Reopening charity shops ‘will not be enough to save sector’ – committee

Reopening charity shops will not be enough to save the stricken sector, a committee has warned while criticising the Government’s “disappointing” lack of engagement.

The Government “still doesn’t seem to understand” that charities which are not directly involved in the coronavirus response need further support, the Digital, Culture, Media and Sport (DCMS) Committee said.

It has published the Government’s response to its report in May which called for a review of measures for businesses to ensure they are enough to stop charities from closing.

The sector has been hit by falling income due to cancelled fundraisers and the closure of charity shops, but many charities have experienced a rise in demand at the same time.

From Monday, charity shops will start to reopen as part of the Government’s Covid-19 recovery strategy.
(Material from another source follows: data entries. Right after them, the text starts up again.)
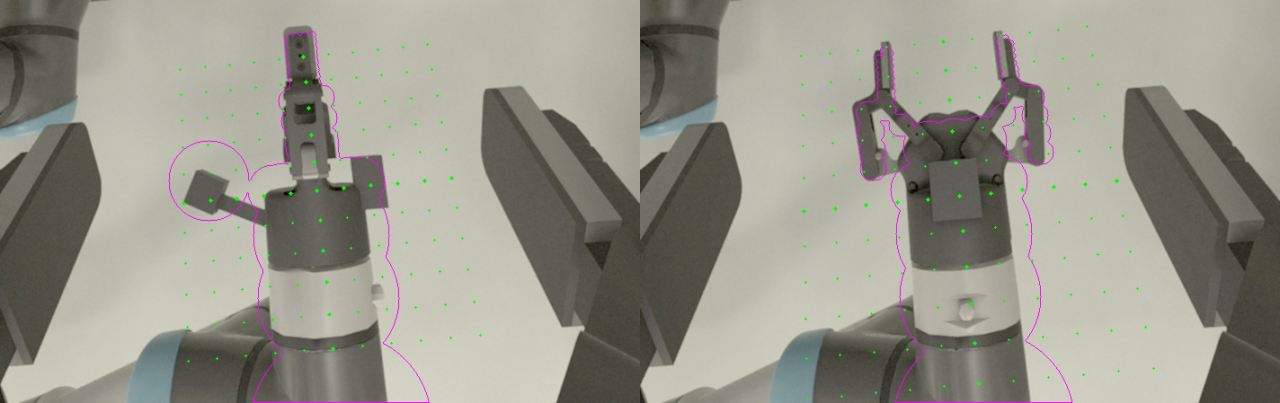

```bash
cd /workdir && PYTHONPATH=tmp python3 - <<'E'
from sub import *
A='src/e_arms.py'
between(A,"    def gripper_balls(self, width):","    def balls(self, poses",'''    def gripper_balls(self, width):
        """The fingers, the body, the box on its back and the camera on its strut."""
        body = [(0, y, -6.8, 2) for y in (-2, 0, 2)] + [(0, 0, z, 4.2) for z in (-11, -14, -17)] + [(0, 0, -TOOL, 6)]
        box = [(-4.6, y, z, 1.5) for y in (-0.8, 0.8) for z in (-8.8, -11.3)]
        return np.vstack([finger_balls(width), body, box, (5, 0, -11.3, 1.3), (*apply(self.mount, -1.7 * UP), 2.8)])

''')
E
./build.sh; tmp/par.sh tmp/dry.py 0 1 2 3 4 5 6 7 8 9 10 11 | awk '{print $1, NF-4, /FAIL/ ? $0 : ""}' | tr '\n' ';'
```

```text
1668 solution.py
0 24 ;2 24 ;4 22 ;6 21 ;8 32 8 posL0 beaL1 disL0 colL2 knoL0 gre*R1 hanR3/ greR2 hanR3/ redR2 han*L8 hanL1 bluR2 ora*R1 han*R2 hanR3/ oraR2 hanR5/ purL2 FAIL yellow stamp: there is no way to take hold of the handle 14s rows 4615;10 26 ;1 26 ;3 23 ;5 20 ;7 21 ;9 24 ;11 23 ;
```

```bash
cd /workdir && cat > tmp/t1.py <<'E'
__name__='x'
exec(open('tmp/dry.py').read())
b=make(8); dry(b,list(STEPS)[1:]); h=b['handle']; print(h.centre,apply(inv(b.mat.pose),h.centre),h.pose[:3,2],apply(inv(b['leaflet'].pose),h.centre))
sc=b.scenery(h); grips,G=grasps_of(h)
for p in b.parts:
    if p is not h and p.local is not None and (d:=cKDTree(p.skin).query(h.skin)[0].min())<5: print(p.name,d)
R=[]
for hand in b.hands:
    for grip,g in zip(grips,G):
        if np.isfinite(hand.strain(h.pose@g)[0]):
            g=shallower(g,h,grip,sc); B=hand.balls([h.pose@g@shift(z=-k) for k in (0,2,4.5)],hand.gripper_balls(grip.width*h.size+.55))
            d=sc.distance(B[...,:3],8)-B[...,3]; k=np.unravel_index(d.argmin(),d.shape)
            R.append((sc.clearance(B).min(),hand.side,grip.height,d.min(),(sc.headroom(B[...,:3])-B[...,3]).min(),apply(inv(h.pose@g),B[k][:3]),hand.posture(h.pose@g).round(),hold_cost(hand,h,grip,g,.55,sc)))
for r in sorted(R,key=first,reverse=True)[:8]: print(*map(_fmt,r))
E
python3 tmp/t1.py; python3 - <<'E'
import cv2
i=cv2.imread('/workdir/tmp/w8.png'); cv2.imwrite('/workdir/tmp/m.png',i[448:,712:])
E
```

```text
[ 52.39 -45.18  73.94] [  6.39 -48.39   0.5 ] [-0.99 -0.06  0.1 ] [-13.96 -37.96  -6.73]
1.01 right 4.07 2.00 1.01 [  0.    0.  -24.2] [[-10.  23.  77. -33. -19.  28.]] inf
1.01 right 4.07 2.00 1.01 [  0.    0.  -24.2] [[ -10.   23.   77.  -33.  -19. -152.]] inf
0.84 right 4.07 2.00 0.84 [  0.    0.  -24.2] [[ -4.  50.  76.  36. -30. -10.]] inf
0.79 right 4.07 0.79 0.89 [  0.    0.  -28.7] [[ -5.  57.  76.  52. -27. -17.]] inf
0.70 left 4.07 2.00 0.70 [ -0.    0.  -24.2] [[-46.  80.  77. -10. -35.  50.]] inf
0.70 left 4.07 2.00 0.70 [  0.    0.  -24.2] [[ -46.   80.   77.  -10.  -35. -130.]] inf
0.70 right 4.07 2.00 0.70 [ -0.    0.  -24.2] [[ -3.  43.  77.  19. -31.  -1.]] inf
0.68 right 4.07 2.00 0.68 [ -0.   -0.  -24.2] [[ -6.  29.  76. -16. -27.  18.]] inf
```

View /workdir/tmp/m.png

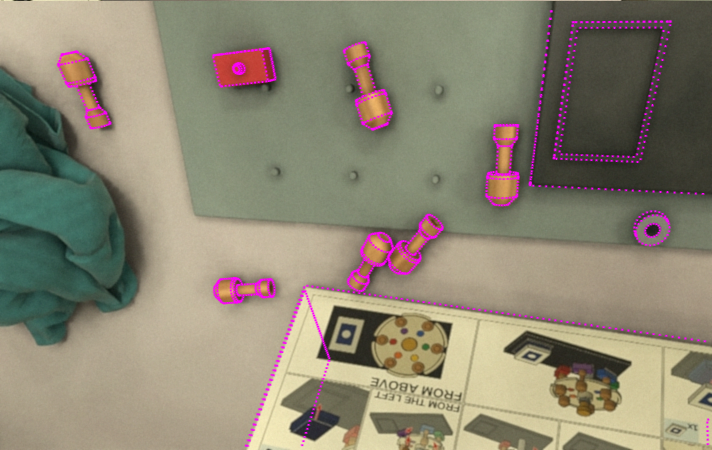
Committee chairman Julian Knight said: “The Government is taking a head-in-the-sand approach to the plight of charities, struggling for survival against lost income and soaring demands for their services from people hit hard by the Covid-19 crisis.

“Ministers fail to recognise that the charities and voluntary sector present a special case at such a critical time for the country.”

He added: “The fact that the Government has failed to engage in any meaningful way with wider issues raised by our report, including the lack of clarity about how charities can access the funds that are on offer, is deeply disappointing.

“Charity shops might be reopening for the first time since lockdown but their future is far from secure.”

The Covid-19 crisis and charities report, published on May 6, asked for a separate job retention scheme for charities which would allow furloughed employees to volunteer for their organisations.

But the Government said the scheme is not designed to help charities cut the cost of delivering essential services, and urged charities helping people through the crisis to apply for the £750 million funding package it has provided.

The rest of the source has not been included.